The foregoing has outlined rather broadly the features and technical advantages of the present invention in order that the detailed description of the invention that follows may be better understood. Additional features and advantages of the invention will be described hereinafter which form the subject of the claims of the invention. It should be appreciated by those skilled in the art that the conception and specific embodiment disclosed may be readily utilized as a basis for modifying or designing other structures for carrying out the same purposes of the present invention. It should also be realized by those skilled in the art that such equivalent constructions do not depart from the spirit and scope of the invention as set forth in the appended claims. The novel features which are believed to be characteristic of the invention, both as to its organization and method of operation, together with further objects and advantages will be better understood from the following description when considered in connection with the accompanying figures. It is to be expressly understood, however, that each of the figures is provided for the purpose of illustration and description only and is not intended as a definition of the limits of the present invention.

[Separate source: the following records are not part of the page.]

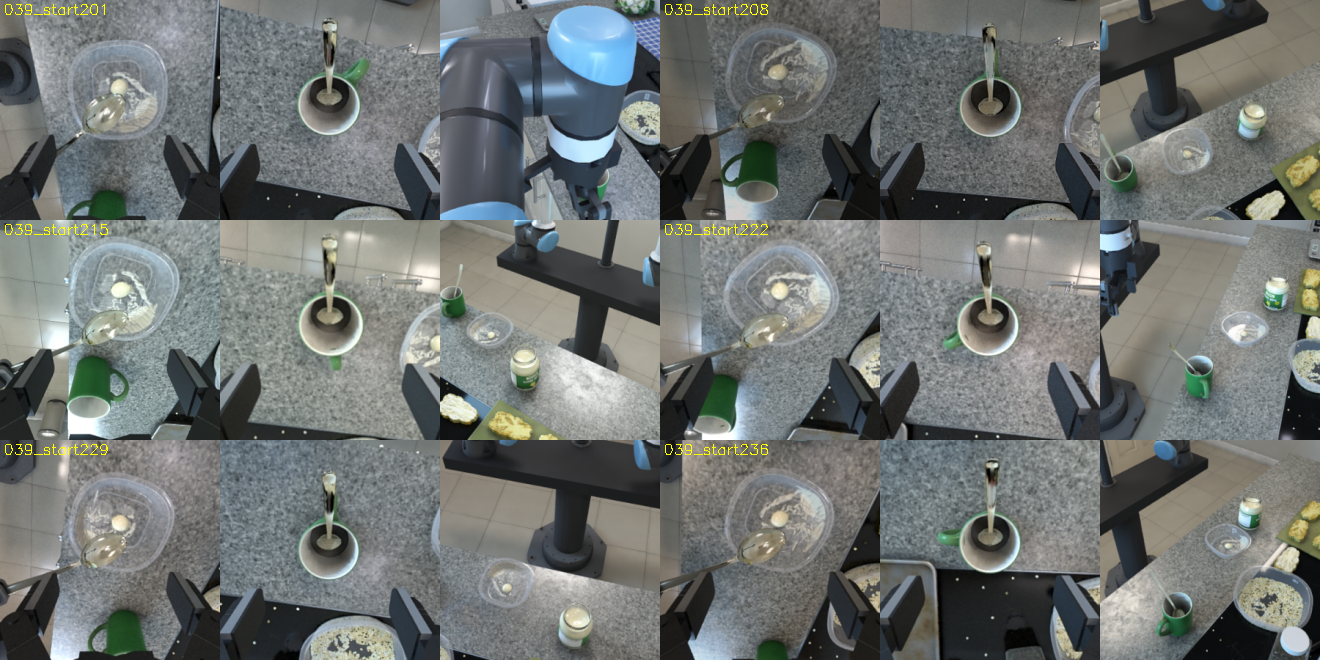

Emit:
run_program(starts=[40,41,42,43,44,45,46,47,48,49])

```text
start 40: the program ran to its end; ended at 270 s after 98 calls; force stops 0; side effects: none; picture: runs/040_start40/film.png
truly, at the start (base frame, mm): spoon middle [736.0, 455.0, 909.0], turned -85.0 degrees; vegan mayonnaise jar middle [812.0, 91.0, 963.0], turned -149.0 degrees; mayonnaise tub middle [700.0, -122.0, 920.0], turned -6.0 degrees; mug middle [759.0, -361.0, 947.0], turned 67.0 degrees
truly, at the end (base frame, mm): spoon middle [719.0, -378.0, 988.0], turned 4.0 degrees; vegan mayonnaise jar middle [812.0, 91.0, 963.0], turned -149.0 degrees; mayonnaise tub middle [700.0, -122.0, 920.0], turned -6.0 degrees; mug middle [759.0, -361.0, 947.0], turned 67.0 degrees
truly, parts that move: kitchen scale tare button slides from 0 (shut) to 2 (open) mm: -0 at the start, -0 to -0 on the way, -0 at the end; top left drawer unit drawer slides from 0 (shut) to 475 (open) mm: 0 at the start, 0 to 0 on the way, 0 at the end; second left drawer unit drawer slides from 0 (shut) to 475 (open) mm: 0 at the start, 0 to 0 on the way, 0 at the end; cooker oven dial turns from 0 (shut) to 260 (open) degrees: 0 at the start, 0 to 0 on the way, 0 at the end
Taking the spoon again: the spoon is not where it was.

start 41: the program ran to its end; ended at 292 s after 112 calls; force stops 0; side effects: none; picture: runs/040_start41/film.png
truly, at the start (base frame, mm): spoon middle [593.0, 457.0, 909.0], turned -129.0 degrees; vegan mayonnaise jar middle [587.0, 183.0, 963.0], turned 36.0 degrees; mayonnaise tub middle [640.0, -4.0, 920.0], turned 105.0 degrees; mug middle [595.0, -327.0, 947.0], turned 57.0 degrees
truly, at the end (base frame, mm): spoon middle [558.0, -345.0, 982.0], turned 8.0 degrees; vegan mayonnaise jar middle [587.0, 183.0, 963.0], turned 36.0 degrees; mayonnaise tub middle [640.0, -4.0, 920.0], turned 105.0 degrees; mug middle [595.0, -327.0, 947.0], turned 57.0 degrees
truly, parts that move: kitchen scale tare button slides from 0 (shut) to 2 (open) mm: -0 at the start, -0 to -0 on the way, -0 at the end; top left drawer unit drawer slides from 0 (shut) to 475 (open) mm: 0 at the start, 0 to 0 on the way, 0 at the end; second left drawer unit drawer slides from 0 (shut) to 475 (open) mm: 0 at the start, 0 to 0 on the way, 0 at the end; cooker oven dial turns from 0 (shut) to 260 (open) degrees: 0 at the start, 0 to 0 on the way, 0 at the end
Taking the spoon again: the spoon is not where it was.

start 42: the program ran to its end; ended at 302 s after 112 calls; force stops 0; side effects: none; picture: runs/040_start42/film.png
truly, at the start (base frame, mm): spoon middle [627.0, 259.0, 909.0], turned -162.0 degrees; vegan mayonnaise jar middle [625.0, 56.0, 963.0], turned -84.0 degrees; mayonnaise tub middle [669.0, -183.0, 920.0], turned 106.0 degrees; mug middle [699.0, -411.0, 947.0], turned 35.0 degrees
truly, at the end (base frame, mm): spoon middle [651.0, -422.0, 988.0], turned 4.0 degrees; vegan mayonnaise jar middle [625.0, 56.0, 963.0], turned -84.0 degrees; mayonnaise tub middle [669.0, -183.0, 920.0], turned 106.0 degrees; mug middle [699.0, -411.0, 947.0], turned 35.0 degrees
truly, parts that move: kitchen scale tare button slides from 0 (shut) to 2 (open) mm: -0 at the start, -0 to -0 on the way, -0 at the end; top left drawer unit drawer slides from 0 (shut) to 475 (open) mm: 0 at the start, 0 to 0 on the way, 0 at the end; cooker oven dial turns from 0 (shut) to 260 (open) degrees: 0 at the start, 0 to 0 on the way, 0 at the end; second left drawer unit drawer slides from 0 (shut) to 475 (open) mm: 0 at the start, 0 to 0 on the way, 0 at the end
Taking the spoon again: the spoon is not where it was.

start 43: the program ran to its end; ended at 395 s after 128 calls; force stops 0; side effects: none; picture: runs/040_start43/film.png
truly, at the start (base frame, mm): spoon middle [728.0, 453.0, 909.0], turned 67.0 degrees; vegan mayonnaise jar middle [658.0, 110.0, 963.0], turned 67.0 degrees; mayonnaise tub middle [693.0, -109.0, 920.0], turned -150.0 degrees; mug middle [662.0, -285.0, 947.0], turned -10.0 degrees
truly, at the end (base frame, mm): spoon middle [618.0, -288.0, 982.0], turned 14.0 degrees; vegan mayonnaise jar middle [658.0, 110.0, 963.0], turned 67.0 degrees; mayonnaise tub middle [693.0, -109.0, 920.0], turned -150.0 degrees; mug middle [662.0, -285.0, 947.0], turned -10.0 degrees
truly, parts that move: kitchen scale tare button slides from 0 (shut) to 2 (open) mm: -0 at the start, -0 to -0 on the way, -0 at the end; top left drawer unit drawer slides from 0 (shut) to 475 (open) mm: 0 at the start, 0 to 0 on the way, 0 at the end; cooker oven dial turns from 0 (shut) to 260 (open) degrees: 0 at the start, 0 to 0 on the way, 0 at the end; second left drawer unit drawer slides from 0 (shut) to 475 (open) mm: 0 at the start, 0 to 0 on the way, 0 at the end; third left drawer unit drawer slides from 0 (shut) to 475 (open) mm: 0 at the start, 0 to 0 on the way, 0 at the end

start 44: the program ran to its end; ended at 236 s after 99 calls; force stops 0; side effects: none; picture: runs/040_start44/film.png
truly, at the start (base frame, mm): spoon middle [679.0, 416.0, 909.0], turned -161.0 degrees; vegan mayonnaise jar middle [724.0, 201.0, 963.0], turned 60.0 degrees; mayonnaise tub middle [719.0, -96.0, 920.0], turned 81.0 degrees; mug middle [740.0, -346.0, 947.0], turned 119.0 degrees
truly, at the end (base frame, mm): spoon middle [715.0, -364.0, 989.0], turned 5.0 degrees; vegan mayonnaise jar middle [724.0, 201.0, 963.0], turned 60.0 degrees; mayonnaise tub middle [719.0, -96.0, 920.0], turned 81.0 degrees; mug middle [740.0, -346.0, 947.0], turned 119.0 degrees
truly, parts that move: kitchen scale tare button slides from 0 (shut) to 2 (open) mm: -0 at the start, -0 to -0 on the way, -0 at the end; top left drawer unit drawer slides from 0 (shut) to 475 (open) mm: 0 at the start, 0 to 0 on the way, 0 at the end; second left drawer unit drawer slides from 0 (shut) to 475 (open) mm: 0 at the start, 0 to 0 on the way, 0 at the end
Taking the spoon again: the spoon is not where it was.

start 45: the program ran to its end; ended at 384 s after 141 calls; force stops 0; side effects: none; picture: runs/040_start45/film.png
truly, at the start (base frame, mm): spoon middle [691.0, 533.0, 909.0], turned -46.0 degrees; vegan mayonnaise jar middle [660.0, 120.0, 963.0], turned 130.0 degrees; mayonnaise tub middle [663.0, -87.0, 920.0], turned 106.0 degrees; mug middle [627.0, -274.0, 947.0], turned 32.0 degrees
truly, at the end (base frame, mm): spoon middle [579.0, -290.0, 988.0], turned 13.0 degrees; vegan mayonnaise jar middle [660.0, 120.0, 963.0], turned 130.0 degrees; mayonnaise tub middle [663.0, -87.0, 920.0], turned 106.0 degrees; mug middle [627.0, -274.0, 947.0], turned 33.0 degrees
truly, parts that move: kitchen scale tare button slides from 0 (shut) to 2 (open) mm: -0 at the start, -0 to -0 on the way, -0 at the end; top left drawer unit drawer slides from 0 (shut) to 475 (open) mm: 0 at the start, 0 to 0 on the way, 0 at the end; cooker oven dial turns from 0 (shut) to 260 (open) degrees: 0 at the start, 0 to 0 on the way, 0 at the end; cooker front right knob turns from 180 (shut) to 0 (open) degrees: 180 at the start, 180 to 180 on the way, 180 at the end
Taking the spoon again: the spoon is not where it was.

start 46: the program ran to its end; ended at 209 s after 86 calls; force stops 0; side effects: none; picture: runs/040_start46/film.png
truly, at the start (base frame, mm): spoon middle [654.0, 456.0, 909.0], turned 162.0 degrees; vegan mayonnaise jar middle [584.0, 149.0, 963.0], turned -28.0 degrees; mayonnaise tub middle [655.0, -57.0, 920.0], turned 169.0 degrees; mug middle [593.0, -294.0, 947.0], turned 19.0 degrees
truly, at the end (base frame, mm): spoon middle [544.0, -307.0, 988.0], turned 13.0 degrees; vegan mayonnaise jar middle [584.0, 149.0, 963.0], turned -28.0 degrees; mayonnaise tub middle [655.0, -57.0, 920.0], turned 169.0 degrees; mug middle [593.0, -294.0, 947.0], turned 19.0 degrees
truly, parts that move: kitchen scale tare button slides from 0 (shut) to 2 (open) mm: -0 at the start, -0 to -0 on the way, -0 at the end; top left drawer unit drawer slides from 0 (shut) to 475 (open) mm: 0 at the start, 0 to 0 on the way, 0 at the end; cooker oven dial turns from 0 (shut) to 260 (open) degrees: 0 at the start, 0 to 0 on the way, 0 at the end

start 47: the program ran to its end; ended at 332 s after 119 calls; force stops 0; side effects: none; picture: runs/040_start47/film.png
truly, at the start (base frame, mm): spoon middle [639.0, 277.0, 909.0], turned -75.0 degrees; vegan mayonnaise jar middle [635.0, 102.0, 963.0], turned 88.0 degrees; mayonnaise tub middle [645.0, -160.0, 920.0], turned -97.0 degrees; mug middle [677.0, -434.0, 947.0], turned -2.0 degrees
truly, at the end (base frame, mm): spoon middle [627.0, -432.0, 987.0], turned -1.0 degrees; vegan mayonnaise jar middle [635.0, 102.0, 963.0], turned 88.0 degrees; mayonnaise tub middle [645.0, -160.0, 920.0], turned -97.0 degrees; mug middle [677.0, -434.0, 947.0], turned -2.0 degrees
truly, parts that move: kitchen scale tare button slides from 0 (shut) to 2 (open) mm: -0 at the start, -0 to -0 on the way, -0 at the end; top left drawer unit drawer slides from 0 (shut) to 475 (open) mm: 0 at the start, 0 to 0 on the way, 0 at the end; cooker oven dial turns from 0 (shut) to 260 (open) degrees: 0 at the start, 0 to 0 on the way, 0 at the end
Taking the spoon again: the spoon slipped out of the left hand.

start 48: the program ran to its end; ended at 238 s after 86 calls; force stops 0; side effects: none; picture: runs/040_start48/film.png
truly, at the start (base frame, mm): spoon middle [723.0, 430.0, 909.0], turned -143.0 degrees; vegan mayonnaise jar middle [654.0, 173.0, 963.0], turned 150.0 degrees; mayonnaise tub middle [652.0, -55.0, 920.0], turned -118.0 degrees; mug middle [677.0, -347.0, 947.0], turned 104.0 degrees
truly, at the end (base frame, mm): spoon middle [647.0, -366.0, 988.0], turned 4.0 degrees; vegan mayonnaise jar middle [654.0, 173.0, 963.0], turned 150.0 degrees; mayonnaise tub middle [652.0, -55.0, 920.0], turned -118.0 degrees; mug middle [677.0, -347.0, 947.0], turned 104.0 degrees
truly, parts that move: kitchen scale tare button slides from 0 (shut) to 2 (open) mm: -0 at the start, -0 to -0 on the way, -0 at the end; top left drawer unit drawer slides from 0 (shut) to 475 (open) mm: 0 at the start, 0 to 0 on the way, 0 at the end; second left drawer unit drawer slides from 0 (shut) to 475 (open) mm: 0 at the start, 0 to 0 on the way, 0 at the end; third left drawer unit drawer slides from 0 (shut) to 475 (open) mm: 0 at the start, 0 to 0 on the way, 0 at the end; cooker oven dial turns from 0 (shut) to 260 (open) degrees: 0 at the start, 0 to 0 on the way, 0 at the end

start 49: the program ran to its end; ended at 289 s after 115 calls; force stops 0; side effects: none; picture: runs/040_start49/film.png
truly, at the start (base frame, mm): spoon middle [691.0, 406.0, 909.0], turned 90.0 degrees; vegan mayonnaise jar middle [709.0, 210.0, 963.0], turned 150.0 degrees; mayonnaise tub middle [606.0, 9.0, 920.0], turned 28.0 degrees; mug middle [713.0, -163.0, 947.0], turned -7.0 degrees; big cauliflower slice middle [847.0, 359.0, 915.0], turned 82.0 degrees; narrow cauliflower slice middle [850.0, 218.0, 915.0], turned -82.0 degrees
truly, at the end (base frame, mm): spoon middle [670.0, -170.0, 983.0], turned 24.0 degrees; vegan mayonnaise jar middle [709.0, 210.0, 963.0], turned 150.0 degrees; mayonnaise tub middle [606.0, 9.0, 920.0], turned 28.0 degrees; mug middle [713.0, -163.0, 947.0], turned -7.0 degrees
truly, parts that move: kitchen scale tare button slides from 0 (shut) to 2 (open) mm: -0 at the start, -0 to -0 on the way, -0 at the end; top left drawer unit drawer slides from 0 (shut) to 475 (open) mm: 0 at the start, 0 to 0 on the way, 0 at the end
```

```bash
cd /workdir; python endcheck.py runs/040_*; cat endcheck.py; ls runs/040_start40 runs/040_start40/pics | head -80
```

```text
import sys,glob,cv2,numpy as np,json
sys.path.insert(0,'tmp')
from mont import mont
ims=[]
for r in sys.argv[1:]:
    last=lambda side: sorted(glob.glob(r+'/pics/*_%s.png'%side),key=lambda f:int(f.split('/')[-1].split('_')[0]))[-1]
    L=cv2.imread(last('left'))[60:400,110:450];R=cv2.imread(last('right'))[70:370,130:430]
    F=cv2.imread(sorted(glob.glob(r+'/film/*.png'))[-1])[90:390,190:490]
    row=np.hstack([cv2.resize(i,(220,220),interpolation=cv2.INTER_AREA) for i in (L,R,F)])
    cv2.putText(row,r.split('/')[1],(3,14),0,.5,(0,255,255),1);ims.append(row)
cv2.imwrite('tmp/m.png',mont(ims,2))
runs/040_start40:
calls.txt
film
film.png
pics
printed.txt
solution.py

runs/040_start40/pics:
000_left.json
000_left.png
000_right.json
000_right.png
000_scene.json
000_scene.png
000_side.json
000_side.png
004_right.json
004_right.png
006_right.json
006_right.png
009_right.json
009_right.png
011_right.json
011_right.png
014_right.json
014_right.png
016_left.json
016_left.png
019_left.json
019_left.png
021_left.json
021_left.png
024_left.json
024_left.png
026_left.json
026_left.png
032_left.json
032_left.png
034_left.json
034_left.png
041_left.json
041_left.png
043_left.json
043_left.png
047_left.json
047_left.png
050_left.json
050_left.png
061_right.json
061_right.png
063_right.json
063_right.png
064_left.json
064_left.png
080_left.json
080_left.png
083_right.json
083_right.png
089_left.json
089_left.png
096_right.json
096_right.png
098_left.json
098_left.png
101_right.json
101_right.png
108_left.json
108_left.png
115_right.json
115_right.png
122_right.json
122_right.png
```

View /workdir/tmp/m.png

For a more complete understanding of the present invention, reference is now made to the following descriptions taken in conjunction with the accompanying drawing, in which:

FIG. 1 is a schematic view of a typical offshore drillship operation wherein the drilling apparatus comprises a lower pressure rated first BOP;

FIG. 2 is a schematic view of a second phase of a preferred embodiment of the claimed methods wherein the drilling apparatus is transferred to a storage location proximate to the primary wellhead;

FIG. 3 is a schematic view of a third phase of a preferred embodiment of the claimed methods wherein the drilling apparatus is disassembled and a second BOP placed on the active wellhead; and

FIG. 4 is a schematic view of a fourth phase of a preferred embodiment of the claimed methods wherein the drilling apparatus is reassembled on the active wellhead to incorporate a second higher pressure rated BOP.

Preferred Areas of Use

The claimed methods are generally intended for use in developing offshore subsea wells for recovery of hydrocarbons, none hydrocarbon gasses, or other natural resources. However, the methods are not necessarily restricted to this context and may encompass any underwater wells such as beneath lakes or aquifers. The claimed methods are generally intended for use in developing high pressure reservoirs of natural resources. A specific context of use for the claimed methods is subsea drilling into high pressure hydrocarbon reservoirs.

Preferred Equipment

Drilling Apparatus: A preferred drilling apparatus includes a Blow Out Prevention Component and other components for drilling a well. For example, a common subsea well drilling procedure involves lowering a Blow Out Prevention Component from a drilling platform to the sea floor by way of a chain of “risers”. A riser is commonly 50-90 ft long and generally includes a central larger pipe section with a top and bottom section for connecting the riser to two other risers at each end, thereby forming a vertical chain of risers from the platform to the seabed. Each riser normally includes three or more small pipes extending axially along the riser from end to end and circumferentially spaced around the main central pipe section. Two of these pipes are spaced 180° apart and function as a kill line and choke line for pumping mud, drilling lubricants or other fluids to the Blow Out Prevention Component to control pressure in a well hole. The choke and kill lines, when present, should generally be rated to handle at least the actual fluid pressures experienced during operations and preferably match or exceed the pressure rating of a Blow Out Prevention Component in use. The risers may be any device capable of connecting the platform to the well for drilling activities.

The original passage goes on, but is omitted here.